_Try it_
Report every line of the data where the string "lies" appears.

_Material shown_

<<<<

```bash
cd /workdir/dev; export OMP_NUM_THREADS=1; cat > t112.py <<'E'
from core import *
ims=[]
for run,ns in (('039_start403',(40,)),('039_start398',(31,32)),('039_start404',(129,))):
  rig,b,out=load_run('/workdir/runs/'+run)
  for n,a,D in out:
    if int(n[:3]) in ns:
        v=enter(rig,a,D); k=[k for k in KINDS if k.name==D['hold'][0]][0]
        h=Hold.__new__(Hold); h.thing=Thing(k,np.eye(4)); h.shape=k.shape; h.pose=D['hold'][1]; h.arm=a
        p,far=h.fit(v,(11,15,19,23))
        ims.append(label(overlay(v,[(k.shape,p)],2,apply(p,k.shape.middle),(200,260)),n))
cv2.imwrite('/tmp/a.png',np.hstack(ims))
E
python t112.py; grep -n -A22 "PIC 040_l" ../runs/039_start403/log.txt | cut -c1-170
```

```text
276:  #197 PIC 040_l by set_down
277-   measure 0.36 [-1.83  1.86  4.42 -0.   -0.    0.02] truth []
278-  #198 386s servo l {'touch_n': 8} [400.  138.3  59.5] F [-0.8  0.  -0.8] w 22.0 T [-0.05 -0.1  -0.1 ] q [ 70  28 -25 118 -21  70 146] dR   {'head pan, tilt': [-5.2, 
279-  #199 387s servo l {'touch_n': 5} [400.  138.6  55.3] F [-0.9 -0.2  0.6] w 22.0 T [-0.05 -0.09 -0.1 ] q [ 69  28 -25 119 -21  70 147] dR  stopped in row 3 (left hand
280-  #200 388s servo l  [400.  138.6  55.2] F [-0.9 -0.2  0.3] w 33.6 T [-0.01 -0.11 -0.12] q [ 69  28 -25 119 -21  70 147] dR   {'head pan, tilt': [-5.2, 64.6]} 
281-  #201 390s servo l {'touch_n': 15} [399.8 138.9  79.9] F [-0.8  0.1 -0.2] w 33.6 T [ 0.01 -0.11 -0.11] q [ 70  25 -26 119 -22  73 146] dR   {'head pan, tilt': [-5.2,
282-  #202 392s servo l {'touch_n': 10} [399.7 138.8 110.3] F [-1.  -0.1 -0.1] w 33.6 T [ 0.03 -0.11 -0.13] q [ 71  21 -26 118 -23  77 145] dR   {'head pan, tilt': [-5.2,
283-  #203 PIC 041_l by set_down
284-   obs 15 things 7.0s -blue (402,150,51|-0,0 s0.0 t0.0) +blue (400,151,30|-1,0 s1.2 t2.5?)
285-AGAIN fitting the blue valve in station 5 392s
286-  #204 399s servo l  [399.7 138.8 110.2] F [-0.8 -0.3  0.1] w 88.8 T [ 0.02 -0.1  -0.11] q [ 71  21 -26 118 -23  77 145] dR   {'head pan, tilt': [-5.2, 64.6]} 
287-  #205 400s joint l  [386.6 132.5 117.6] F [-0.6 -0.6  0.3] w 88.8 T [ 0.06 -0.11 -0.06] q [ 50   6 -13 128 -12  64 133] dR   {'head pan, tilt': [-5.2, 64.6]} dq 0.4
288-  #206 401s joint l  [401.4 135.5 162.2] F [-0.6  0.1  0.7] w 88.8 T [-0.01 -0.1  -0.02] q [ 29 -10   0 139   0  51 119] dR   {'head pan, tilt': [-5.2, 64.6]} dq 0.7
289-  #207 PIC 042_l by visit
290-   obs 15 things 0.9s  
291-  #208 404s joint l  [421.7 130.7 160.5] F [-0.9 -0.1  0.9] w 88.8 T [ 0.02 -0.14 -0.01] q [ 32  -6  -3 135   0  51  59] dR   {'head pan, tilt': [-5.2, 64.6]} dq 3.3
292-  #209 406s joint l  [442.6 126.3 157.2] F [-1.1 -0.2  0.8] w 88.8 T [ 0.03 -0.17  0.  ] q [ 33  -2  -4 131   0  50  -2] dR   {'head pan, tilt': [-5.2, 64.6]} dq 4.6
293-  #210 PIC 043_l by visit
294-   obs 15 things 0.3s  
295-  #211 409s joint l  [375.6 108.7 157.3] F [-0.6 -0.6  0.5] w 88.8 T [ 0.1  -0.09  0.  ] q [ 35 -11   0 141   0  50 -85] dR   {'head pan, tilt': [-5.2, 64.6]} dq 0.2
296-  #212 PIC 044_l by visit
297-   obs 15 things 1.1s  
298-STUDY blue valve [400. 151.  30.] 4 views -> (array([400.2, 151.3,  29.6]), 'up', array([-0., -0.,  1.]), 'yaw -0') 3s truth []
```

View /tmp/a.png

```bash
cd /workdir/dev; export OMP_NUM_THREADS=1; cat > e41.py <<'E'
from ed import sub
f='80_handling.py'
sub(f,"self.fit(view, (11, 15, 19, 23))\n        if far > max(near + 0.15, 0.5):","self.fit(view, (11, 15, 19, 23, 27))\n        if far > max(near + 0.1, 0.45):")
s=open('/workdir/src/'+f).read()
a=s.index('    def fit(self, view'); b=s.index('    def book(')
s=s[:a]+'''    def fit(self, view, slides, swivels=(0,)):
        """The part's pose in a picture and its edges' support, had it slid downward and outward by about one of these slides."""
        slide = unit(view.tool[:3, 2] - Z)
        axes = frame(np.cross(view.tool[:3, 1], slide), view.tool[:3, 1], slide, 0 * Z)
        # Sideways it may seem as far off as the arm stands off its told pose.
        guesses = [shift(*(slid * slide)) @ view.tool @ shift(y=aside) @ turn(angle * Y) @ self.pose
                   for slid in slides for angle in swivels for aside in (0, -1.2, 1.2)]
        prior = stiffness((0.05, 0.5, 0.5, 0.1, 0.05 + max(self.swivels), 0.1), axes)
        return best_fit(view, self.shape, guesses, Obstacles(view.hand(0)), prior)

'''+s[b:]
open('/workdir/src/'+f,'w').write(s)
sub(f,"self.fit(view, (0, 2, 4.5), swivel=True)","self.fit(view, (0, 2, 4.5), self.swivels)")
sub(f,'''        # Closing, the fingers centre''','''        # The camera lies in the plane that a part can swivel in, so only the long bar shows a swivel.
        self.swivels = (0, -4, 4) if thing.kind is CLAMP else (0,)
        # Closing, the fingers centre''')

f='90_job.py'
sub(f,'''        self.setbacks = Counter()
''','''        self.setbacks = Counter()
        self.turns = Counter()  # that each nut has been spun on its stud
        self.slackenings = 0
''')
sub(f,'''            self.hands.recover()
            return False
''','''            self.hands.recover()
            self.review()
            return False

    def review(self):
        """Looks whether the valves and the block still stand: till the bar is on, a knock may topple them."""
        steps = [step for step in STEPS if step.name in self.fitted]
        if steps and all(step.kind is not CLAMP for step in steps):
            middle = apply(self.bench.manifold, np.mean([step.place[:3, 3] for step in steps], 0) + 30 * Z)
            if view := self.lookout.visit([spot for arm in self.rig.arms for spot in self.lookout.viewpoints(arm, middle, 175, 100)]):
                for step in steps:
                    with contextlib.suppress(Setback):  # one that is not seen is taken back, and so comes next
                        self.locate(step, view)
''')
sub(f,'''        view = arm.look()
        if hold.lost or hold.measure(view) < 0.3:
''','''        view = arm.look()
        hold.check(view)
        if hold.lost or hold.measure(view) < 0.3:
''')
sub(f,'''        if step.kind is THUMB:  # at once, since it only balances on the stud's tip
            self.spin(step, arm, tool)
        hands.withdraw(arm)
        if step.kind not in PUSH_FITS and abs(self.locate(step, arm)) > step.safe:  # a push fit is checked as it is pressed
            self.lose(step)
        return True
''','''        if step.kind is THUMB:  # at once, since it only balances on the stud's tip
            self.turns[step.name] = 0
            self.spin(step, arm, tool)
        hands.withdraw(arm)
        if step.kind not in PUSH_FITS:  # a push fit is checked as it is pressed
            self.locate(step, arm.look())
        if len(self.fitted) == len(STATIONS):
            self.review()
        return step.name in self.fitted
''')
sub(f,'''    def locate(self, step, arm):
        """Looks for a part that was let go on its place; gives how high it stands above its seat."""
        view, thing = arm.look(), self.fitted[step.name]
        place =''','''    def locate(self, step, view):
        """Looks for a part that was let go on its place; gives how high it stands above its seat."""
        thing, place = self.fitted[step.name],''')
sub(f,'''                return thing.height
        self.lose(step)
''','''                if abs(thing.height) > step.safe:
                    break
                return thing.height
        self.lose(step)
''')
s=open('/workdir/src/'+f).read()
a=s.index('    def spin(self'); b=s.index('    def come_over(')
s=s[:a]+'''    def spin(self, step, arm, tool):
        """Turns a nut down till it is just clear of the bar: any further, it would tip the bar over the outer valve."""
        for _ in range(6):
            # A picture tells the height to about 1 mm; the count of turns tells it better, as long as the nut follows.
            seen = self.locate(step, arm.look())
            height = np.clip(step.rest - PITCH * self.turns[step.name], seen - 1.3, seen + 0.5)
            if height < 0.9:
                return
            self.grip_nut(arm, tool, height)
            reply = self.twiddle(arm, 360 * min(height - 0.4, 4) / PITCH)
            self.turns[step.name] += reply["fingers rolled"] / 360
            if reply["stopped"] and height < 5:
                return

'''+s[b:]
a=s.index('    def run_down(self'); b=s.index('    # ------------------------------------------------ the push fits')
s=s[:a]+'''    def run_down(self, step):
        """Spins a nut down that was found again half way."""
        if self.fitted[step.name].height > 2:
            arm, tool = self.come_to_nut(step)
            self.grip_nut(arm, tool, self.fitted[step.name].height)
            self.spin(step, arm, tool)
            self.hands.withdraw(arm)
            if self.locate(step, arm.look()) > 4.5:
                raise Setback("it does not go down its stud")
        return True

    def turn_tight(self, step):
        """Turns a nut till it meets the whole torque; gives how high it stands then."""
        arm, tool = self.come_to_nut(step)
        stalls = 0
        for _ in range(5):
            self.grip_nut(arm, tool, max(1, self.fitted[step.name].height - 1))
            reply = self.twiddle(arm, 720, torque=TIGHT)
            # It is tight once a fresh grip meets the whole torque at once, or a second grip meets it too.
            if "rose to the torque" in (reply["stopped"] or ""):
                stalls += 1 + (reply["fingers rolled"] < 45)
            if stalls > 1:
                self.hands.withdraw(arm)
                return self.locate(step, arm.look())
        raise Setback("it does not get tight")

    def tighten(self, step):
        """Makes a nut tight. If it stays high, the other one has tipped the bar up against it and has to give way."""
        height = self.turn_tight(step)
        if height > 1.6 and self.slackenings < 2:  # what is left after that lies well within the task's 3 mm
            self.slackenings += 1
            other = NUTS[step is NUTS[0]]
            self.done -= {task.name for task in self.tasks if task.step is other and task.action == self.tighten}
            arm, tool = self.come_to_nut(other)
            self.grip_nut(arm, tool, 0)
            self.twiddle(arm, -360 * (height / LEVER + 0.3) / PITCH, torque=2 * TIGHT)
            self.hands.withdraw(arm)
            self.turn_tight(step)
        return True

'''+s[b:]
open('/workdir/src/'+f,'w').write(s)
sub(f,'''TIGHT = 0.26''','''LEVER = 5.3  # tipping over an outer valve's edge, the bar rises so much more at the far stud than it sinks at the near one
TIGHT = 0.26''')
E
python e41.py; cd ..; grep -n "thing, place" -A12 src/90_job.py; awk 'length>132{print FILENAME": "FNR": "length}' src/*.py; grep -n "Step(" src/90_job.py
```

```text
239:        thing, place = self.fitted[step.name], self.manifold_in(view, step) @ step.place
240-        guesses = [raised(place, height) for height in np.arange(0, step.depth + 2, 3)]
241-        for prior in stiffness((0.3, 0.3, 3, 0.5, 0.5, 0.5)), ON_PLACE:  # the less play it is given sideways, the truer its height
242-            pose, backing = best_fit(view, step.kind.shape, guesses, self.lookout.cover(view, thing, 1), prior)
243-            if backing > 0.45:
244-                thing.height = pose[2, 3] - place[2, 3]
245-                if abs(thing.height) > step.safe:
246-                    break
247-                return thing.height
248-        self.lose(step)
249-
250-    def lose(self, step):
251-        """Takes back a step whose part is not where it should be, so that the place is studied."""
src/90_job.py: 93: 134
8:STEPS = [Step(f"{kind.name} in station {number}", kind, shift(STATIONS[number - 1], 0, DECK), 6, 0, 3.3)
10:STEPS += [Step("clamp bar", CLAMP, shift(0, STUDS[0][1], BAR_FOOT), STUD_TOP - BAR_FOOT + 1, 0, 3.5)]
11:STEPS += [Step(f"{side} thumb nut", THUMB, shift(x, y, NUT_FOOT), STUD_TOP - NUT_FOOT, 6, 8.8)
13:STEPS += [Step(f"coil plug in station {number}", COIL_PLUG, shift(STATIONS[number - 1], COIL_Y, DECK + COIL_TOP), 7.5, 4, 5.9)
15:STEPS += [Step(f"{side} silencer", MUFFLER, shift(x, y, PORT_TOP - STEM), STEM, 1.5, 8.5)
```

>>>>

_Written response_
sub(f,'''        # Closing, the fingers centre''','''        # The camera lies in the plane that a part can swivel in, so only the long bar shows a swivel.
        if height > 1.6 and self.slackenings < 2:  # what is left after that lies well within the task's 3 mm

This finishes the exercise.